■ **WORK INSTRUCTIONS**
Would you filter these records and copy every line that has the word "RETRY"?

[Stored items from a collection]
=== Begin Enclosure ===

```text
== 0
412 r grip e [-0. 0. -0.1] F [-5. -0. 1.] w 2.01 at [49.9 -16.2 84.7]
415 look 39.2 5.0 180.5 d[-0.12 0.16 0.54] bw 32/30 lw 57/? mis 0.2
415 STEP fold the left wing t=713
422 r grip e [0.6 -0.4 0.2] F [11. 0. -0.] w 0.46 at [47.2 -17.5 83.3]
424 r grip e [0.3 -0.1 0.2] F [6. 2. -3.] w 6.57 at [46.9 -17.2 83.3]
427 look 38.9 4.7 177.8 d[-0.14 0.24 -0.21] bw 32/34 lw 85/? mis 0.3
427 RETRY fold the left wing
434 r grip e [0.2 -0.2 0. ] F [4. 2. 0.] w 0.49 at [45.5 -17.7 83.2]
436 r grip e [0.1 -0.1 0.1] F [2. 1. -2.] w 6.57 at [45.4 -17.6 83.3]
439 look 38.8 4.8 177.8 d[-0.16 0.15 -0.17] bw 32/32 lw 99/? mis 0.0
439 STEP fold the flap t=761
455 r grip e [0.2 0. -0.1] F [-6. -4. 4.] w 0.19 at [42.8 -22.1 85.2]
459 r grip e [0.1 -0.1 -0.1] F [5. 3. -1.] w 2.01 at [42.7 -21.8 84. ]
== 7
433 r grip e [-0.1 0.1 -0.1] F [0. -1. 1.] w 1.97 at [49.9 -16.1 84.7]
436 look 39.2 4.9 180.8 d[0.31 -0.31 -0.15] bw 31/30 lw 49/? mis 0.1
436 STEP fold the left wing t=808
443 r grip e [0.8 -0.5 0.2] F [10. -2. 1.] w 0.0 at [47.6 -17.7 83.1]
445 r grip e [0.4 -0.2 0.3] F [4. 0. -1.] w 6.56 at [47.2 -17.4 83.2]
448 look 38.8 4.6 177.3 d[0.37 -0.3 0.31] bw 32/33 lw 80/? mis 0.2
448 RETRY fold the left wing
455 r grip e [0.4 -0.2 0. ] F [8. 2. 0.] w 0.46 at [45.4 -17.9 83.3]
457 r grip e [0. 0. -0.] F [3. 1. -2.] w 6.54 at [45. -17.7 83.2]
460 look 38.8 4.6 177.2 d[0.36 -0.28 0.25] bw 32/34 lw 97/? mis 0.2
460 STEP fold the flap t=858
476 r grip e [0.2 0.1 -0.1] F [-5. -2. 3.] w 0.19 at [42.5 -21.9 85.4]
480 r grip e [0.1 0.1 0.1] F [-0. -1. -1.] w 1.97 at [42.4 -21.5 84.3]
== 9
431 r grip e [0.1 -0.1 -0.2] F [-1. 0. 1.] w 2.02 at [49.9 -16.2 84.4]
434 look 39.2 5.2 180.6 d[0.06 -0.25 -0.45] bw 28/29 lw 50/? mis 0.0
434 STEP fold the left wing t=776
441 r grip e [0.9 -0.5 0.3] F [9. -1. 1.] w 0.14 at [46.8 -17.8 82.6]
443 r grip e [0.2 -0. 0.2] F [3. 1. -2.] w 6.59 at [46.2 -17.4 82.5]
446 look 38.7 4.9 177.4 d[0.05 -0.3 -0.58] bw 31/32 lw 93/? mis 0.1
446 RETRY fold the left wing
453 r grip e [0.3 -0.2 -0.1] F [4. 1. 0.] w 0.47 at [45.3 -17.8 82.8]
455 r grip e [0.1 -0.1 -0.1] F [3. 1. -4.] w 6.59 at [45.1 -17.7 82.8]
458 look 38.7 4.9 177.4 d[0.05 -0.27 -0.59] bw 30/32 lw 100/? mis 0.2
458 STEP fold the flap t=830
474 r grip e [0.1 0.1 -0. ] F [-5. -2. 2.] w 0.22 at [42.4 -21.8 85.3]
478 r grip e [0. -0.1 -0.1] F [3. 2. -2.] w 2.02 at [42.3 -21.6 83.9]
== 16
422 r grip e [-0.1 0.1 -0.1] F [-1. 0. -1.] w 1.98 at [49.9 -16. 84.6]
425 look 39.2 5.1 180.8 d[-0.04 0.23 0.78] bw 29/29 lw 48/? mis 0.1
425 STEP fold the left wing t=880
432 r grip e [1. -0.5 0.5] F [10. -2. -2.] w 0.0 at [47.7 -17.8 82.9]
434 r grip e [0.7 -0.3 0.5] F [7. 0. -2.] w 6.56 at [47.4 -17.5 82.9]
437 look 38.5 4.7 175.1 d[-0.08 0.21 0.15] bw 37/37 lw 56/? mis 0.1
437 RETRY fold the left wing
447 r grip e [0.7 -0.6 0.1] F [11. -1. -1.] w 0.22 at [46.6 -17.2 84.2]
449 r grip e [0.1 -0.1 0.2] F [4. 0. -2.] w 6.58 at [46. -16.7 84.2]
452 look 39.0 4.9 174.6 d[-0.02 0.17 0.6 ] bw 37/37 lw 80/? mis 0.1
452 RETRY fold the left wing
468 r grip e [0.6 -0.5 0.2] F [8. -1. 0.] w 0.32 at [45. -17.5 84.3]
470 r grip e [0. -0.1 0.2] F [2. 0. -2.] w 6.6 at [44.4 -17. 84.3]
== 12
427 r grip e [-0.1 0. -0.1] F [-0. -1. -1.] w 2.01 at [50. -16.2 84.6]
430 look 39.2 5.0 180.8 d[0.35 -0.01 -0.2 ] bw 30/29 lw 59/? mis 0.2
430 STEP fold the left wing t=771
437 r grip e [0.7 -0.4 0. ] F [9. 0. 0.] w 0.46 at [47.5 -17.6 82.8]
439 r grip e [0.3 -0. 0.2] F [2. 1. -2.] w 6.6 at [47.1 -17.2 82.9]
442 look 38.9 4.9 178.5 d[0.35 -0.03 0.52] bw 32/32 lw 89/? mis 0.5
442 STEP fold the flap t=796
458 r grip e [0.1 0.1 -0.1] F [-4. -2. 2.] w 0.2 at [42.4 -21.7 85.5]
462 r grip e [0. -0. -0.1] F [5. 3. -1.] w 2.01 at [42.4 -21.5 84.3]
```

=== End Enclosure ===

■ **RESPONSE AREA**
427 RETRY fold the left wing
448 RETRY fold the left wing
446 RETRY fold the left wing
437 RETRY fold the left wing
452 RETRY fold the left wing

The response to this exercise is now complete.